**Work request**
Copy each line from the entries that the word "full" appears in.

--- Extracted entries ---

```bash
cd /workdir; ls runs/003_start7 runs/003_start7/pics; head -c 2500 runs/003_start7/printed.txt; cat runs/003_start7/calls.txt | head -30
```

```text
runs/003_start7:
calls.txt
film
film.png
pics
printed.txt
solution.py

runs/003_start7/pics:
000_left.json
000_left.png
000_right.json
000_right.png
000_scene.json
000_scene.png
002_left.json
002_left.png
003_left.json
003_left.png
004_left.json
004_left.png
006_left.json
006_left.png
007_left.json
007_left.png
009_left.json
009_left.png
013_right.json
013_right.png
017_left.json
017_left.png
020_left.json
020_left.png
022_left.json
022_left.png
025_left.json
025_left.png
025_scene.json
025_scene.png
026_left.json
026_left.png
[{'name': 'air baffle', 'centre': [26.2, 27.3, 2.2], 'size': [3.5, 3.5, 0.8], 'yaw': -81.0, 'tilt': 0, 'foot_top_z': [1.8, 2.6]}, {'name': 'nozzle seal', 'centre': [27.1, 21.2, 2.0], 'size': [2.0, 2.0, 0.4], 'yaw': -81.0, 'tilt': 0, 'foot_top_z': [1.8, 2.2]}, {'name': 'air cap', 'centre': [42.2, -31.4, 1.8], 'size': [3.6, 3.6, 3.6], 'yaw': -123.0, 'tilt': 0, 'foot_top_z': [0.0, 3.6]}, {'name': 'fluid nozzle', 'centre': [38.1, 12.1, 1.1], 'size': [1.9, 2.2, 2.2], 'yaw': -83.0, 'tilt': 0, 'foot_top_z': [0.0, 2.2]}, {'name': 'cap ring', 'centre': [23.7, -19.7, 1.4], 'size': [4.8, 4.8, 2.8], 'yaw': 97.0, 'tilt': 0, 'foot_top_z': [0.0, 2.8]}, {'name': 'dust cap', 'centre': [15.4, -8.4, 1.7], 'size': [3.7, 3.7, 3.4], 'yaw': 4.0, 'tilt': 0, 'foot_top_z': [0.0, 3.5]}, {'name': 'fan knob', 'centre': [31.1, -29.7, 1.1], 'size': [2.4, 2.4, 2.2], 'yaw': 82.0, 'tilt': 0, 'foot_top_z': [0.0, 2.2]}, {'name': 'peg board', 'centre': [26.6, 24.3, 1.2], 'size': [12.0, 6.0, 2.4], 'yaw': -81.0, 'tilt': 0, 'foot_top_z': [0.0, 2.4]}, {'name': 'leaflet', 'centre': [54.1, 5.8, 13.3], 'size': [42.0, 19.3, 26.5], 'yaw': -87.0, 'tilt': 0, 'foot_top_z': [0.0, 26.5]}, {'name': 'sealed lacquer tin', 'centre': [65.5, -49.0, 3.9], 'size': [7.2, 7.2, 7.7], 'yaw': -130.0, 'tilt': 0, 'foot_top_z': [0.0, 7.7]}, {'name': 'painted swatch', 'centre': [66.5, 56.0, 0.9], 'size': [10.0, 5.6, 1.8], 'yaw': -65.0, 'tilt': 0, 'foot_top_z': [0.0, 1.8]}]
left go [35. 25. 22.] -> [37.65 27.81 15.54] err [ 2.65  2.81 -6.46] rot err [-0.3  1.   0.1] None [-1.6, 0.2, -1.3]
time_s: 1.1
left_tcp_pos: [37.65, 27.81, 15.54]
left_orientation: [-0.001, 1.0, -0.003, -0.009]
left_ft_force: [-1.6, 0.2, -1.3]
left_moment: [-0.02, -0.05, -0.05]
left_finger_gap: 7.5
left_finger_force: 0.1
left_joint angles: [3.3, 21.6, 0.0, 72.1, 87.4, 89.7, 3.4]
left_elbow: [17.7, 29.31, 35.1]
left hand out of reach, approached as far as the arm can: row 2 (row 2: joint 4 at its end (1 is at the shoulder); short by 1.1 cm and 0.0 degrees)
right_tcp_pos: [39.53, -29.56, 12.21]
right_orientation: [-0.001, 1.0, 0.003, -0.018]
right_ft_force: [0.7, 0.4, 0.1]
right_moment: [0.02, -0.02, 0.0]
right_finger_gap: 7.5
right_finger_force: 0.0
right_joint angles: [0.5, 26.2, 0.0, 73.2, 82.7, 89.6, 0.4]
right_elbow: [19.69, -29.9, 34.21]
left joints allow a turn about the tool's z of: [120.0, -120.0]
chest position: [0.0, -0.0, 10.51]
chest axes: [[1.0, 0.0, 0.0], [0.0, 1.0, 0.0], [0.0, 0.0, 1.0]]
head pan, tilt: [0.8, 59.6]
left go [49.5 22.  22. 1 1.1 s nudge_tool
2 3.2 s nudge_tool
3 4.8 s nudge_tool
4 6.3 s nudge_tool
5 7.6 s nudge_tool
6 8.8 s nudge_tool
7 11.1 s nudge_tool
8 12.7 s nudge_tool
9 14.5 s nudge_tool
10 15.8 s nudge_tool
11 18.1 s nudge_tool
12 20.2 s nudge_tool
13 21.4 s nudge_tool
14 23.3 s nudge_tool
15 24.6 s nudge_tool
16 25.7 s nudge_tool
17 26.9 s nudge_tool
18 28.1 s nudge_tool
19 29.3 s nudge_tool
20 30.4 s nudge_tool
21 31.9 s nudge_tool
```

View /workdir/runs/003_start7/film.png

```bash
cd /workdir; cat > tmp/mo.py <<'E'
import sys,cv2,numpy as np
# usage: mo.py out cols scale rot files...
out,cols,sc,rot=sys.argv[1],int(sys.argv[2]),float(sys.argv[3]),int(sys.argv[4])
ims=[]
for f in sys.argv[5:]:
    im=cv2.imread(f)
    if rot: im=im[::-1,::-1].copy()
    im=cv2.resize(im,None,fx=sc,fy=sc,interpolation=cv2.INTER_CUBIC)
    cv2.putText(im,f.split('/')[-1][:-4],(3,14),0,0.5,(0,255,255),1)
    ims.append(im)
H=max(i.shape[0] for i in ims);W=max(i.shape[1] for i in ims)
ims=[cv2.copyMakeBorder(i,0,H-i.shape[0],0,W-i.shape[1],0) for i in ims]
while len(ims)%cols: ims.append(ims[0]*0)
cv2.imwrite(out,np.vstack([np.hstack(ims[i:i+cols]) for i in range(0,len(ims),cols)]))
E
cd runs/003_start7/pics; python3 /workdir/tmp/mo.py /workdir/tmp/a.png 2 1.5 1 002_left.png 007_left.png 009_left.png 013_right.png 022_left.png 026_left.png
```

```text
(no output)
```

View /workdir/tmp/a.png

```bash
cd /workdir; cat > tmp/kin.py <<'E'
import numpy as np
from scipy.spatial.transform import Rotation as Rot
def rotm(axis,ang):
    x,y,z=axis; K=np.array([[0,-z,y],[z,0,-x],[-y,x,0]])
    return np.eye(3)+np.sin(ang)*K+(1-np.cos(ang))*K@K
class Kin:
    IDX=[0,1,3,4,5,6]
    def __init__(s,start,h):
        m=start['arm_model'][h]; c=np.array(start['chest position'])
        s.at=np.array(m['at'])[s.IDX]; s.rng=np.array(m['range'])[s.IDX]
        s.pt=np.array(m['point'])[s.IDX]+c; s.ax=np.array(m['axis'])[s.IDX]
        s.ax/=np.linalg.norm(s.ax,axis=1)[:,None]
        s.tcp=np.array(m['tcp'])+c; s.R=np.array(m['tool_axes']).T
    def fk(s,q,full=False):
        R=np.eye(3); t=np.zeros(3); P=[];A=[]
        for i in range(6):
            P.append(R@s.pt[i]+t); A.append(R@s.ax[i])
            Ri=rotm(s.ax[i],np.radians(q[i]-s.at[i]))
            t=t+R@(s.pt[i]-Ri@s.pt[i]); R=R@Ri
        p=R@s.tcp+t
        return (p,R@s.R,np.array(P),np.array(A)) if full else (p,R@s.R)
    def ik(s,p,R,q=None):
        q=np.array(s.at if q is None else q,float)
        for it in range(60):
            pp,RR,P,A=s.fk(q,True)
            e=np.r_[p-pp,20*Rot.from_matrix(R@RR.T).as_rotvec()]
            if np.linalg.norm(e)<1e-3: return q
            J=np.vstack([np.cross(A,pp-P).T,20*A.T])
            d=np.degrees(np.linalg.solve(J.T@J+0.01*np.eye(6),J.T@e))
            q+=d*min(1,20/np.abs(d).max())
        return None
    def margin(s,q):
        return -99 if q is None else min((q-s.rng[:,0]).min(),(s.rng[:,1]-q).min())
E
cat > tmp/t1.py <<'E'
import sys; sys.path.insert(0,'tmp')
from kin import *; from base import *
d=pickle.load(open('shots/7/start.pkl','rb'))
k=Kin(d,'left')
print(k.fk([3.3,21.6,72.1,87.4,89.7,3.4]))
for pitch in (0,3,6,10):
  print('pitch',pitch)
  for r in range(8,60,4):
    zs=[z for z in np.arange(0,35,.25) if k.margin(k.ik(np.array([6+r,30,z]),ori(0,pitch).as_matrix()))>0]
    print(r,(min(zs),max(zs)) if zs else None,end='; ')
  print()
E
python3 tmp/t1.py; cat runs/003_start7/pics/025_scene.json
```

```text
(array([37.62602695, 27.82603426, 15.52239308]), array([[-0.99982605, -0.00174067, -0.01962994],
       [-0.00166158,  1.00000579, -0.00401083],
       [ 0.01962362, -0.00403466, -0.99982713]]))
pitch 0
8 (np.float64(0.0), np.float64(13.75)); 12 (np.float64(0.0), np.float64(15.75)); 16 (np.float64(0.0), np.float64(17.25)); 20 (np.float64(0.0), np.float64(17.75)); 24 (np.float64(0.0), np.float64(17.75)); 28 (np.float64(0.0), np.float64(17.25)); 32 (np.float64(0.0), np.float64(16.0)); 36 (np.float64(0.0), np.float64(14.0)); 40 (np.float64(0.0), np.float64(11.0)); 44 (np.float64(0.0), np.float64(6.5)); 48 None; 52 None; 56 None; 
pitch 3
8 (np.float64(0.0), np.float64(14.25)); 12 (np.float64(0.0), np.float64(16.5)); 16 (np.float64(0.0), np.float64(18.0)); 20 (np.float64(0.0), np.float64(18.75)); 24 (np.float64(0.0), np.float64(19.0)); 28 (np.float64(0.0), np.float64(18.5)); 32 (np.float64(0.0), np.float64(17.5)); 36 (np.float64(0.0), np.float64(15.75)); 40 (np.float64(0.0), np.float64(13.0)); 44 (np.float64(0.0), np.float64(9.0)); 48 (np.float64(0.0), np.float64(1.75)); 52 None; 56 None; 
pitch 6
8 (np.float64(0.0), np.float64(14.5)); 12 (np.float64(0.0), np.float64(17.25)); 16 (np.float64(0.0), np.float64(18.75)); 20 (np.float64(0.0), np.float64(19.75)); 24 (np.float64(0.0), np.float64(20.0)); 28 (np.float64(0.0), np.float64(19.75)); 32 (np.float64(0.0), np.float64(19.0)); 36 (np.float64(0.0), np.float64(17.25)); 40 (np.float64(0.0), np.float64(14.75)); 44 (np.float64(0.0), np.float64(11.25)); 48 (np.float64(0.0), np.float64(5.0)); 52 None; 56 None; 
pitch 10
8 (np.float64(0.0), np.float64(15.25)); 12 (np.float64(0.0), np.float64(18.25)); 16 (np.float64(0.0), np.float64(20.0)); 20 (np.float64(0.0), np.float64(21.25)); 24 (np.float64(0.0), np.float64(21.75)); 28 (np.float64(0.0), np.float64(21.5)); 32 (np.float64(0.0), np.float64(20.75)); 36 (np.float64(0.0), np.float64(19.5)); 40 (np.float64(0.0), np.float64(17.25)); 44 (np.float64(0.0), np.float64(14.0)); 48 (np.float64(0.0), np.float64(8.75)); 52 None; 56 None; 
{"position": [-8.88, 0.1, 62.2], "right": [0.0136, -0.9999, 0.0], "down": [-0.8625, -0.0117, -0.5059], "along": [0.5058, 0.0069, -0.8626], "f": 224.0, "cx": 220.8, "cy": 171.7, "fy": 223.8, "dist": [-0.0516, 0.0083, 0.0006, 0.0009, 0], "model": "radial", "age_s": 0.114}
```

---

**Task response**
    def fk(s,q,full=False):
        return (p,R@s.R,np.array(P),np.array(A)) if full else (p,R@s.R)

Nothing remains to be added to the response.